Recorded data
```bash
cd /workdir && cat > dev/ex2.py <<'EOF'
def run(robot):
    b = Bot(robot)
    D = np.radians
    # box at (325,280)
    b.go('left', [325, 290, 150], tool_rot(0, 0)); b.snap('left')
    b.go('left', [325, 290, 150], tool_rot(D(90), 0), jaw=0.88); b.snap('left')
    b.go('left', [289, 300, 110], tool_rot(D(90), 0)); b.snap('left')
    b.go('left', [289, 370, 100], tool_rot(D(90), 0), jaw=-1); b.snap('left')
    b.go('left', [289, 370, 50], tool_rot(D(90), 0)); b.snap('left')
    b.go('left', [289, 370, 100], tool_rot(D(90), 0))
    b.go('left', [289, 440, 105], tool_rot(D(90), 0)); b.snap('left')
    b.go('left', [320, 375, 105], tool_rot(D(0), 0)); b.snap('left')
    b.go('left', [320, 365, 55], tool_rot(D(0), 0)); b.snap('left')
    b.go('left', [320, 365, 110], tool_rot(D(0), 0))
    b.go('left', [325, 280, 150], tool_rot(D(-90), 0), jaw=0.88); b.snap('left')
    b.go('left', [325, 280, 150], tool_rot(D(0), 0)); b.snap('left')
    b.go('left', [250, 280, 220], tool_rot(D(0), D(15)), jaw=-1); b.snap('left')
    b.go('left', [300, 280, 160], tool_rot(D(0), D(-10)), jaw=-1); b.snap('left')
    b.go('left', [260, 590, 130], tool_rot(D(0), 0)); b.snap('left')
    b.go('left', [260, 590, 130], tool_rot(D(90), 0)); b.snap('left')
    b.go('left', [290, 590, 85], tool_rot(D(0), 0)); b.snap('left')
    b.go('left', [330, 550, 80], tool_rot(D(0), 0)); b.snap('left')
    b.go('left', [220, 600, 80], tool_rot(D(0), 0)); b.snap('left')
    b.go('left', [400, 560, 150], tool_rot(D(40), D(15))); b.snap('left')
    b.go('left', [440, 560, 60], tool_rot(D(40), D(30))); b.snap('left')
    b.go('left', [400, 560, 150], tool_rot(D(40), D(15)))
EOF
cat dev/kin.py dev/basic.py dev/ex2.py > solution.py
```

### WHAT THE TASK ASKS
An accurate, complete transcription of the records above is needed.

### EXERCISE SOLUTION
```bash
cd /workdir && cat > dev/ex2.py <<'EOF'
def run(robot):
    b = Bot(robot)
    D = np.radians
    # box at (325,280)
    b.go('left', [325, 290, 150], tool_rot(0, 0)); b.snap('left')
    b.go('left', [325, 290, 150], tool_rot(D(90), 0), jaw=0.88); b.snap('left')
    b.go('left', [289, 300, 110], tool_rot(D(90), 0)); b.snap('left')
    b.go('left', [289, 370, 100], tool_rot(D(90), 0), jaw=-1); b.snap('left')
    b.go('left', [289, 370, 50], tool_rot(D(90), 0)); b.snap('left')
    b.go('left', [289, 370, 100], tool_rot(D(90), 0))
    b.go('left', [289, 440, 105], tool_rot(D(90), 0)); b.snap('left')
    b.go('left', [320, 375, 105], tool_rot(D(0), 0)); b.snap('left')
    b.go('left', [320, 365, 55], tool_rot(D(0), 0)); b.snap('left')
    b.go('left', [320, 365, 110], tool_rot(D(0), 0))
    b.go('left', [325, 280, 150], tool_rot(D(-90), 0), jaw=0.88); b.snap('left')
    b.go('left', [325, 280, 150], tool_rot(D(0), 0)); b.snap('left')
    b.go('left', [250, 280, 220], tool_rot(D(0), D(15)), jaw=-1); b.snap('left')
    b.go('left', [300, 280, 160], tool_rot(D(0), D(-10)), jaw=-1); b.snap('left')
    b.go('left', [260, 590, 130], tool_rot(D(0), 0)); b.snap('left')
    b.go('left', [260, 590, 130], tool_rot(D(90), 0)); b.snap('left')
    b.go('left', [290, 590, 85], tool_rot(D(0), 0)); b.snap('left')
    b.go('left', [330, 550, 80], tool_rot(D(0), 0)); b.snap('left')
    b.go('left', [220, 600, 80], tool_rot(D(0), 0)); b.snap('left')
    b.go('left', [400, 560, 150], tool_rot(D(40), D(15))); b.snap('left')
    b.go('left', [440, 560, 60], tool_rot(D(40), D(30))); b.snap('left')
    b.go('left', [400, 560, 150], tool_rot(D(40), D(15)))
EOF
cat dev/kin.py dev/basic.py dev/ex2.py > solution.py
```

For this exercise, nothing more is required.